Rep. Cathy McMorris Rodgers's response to the president's State of the Union address last night drew attention to her family, and specifically to her oldest son Cole, who has Down syndrome. Her speech implied her personal and political support for children with Down syndrome, but as a fellow mother of a child with Down syndrome I'm torn by the inconsistent messages about Down syndrome (and other vulnerabilities) from both parties.

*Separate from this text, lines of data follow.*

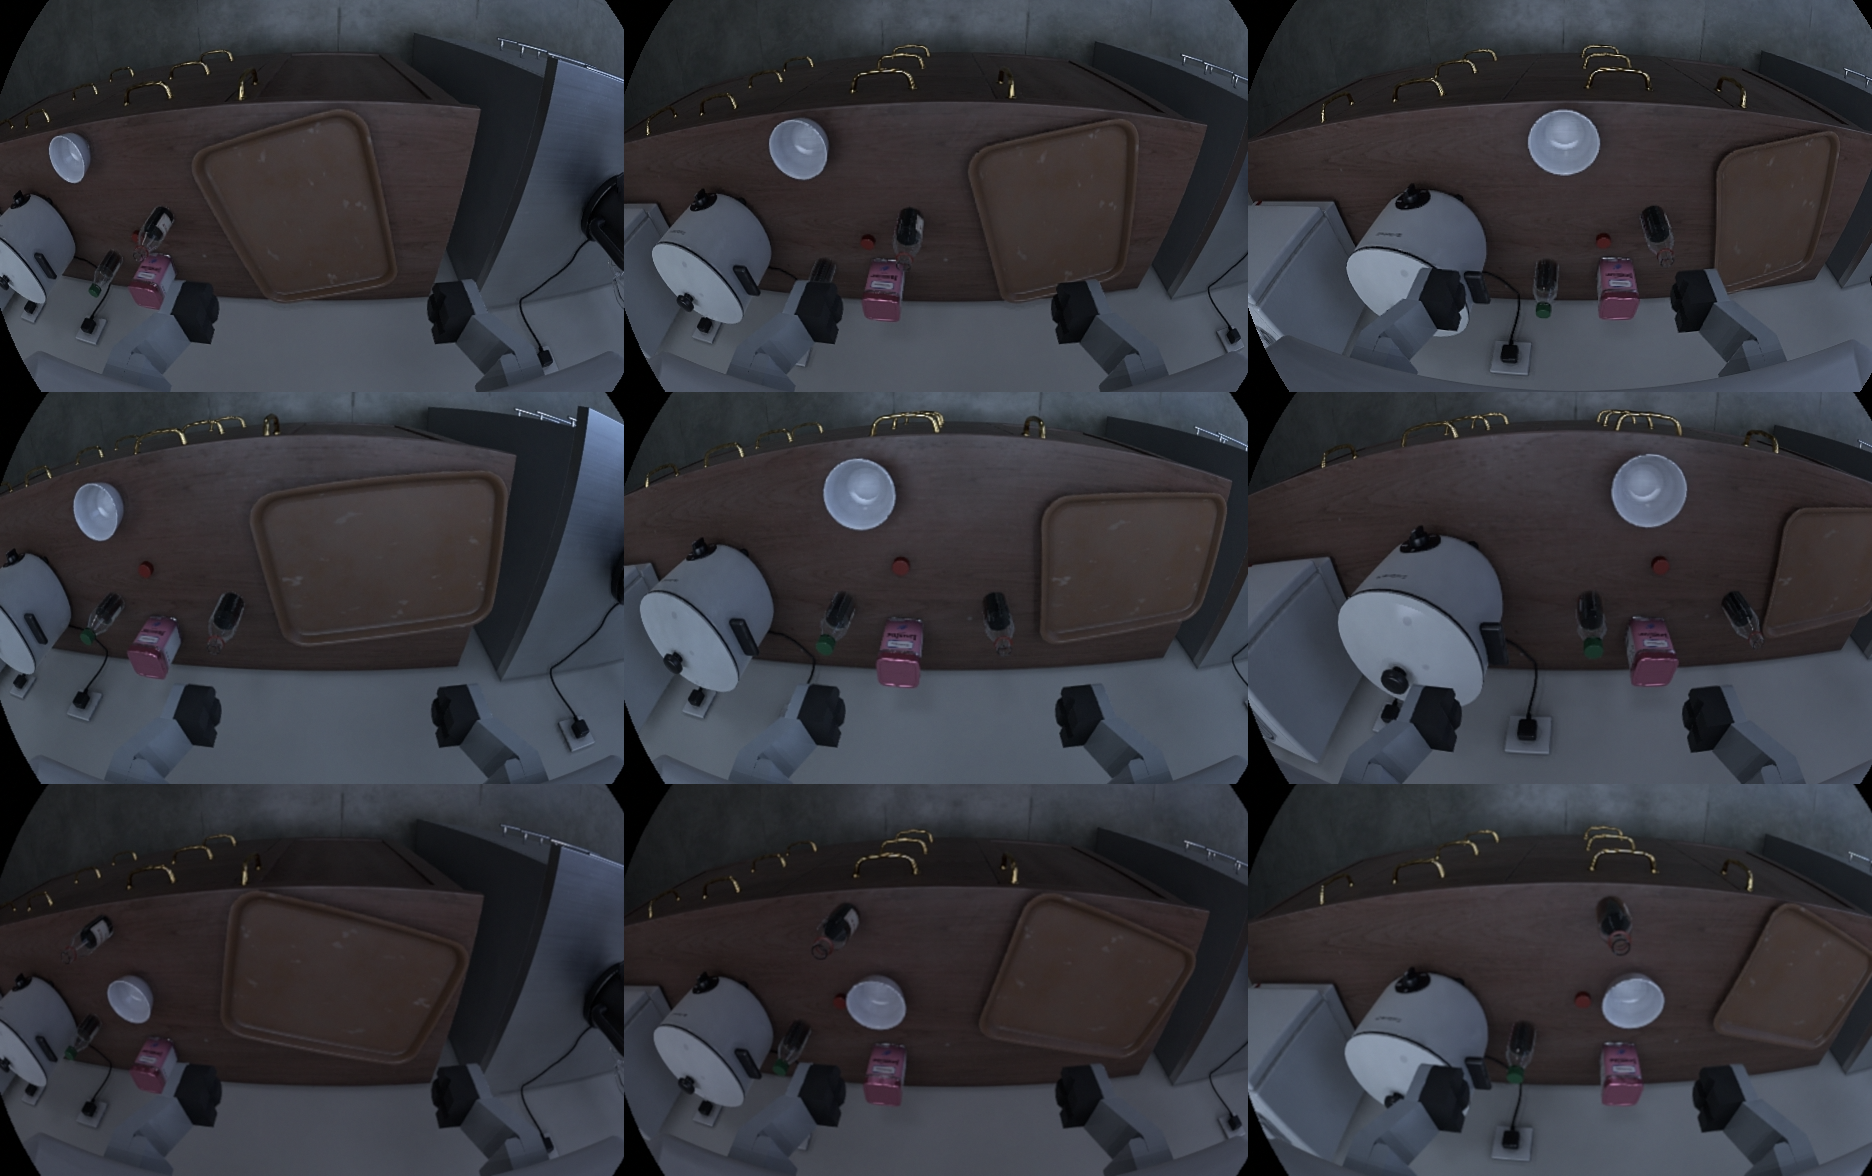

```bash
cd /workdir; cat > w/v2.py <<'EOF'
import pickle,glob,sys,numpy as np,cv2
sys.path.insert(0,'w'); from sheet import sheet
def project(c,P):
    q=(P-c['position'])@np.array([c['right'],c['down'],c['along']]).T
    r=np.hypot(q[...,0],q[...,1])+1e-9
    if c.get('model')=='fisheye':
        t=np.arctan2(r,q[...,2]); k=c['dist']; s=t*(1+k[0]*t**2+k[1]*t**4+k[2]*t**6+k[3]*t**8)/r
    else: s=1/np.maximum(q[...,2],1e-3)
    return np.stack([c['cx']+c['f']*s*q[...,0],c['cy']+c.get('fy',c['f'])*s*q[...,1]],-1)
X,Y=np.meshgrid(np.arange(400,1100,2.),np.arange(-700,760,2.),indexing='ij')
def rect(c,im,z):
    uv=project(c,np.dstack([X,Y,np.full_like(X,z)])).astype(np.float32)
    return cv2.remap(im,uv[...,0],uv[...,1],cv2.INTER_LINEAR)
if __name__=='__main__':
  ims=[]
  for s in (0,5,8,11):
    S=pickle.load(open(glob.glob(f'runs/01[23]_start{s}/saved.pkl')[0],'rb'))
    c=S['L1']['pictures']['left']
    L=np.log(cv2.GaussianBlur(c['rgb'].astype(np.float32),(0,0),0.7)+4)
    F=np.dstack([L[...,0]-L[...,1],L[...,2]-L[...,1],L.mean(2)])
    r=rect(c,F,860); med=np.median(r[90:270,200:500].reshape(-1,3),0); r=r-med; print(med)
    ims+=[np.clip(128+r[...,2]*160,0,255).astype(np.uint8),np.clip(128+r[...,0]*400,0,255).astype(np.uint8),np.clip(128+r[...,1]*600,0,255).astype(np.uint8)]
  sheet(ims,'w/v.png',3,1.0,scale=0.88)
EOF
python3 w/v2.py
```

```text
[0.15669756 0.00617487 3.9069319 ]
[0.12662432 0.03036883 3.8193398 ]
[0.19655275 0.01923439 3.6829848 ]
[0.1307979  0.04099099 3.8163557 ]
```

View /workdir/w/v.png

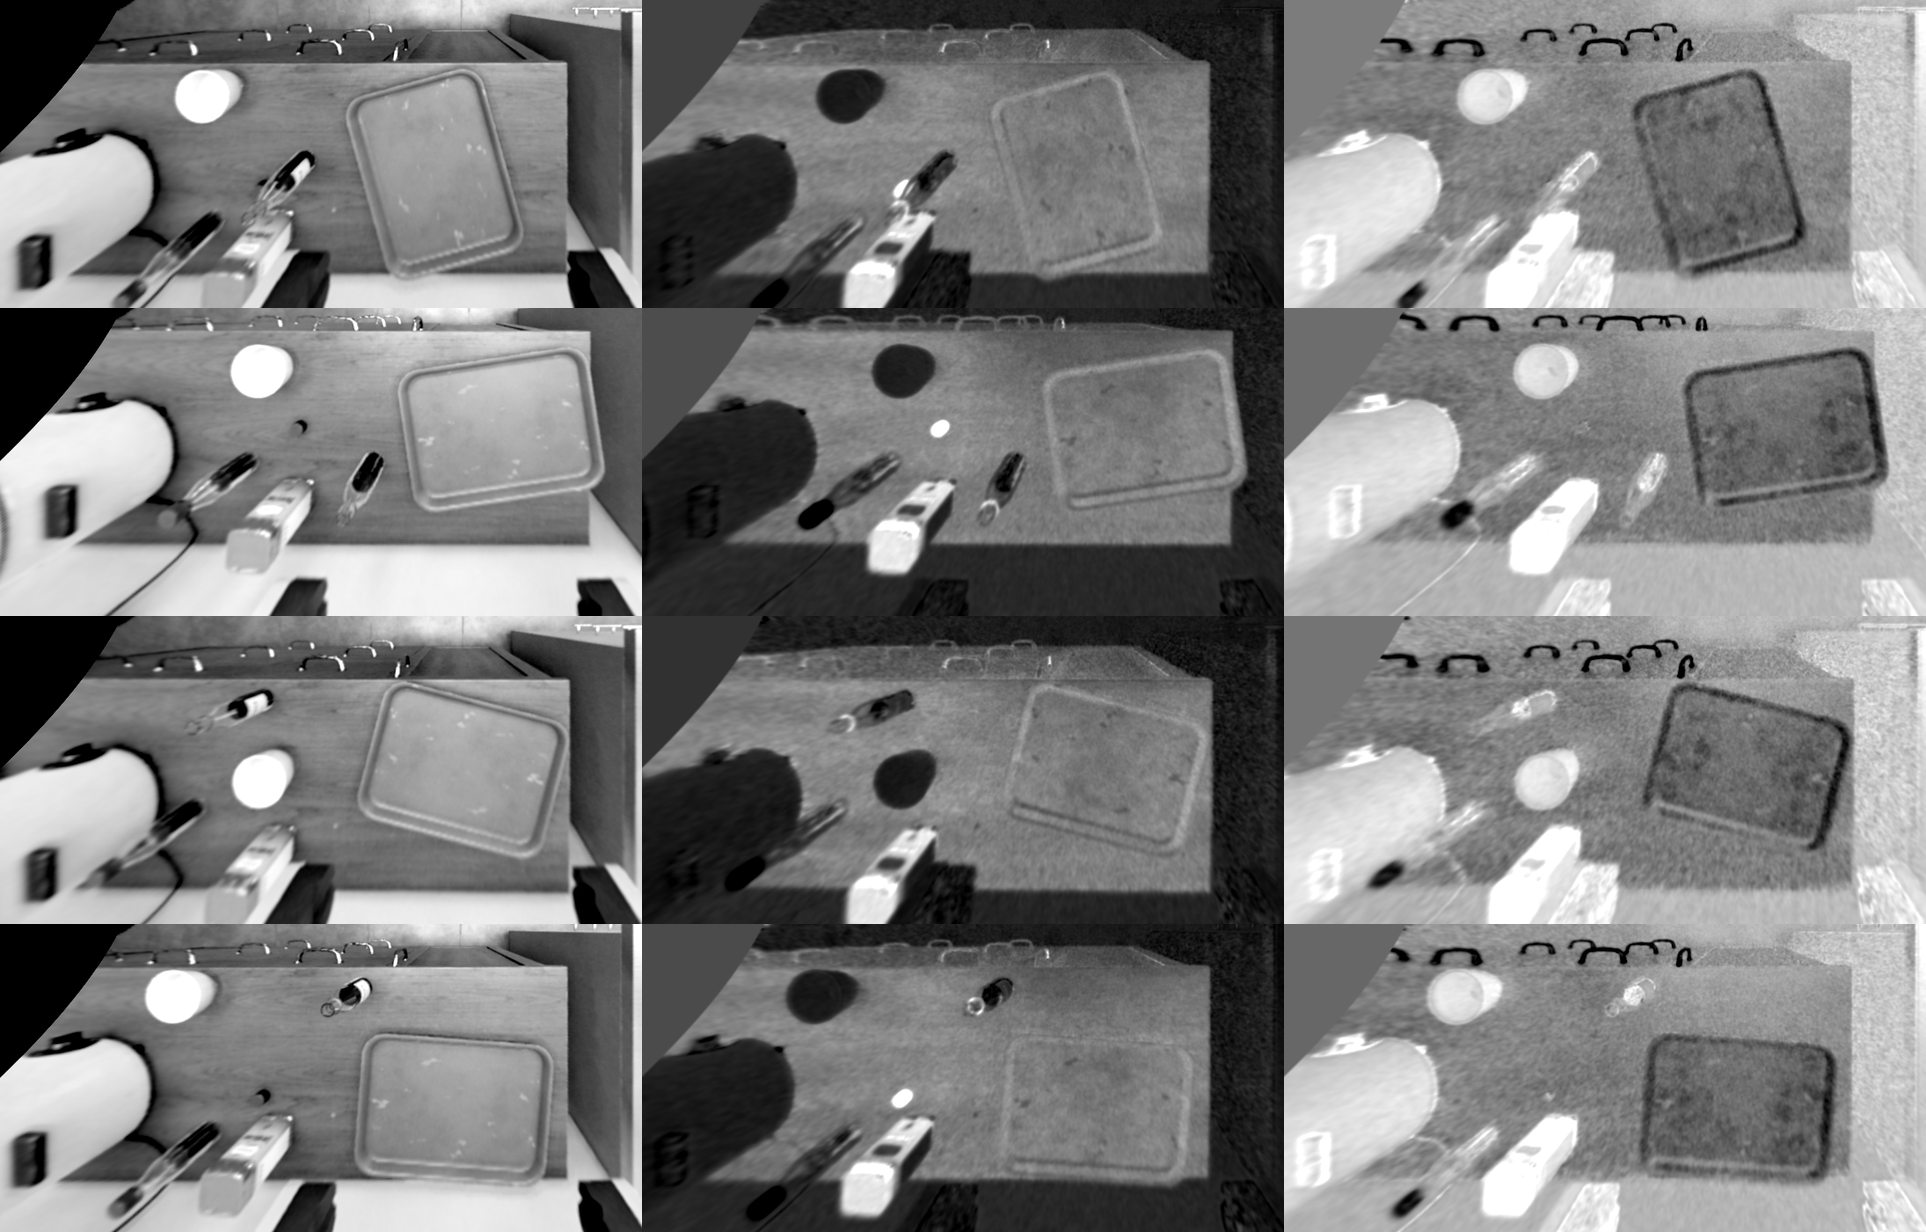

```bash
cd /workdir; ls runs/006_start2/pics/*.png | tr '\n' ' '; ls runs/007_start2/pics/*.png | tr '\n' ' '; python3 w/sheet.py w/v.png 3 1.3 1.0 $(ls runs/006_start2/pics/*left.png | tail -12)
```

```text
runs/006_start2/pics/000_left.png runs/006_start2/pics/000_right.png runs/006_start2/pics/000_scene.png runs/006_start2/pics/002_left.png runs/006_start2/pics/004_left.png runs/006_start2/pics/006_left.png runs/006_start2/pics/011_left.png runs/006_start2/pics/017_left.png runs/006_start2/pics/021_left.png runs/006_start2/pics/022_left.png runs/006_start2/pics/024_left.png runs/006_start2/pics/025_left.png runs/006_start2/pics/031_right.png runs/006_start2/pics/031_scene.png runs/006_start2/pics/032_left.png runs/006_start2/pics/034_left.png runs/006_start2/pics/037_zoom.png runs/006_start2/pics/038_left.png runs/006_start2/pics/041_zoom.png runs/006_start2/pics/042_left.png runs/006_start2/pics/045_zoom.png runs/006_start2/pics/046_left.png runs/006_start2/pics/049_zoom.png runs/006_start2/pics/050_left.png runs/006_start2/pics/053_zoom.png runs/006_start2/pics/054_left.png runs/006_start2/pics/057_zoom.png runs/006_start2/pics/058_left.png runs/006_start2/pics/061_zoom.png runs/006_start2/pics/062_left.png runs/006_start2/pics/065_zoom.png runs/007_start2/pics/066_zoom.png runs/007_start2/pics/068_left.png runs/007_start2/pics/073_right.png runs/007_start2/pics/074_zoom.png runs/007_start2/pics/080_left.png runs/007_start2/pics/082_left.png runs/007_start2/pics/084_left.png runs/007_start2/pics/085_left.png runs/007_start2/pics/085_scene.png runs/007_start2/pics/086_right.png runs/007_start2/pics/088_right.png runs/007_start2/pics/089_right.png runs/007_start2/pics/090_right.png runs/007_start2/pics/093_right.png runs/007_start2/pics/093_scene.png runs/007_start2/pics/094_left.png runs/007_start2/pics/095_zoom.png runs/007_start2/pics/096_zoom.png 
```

Liberals and conservatives alike don't seem to understand the reasons to welcome people with Down syndrome into our families. When Sarah Palin was running for Vice President, conservative pundit Ann Coulter wrote about Palin for TIME: "And yes, she really did walk the walk on abortion when she found out she was carrying a Down-syndrome baby." A similar sentiment arose in a recent article for Slate about McMorris Rodgers. Here, Hanna Rosin writes:

She found out her child had a high chance of having Down syndrome, then went into labor the next day. She never got to make the decision, although by that point she was already publicly anti-abortion, so it's hard to imagine she would have done differently.

Ann Coulter and Hanna Rosin both infer that these women's reproductive decisions were dictated by their conservative views on abortion, not the other way around. But perhaps both McMorris Rodgers and Palin had decided to welcome whatever life was given to them. Perhaps their posture towards life, pregnancy, and children came first, and then helped inform their politics.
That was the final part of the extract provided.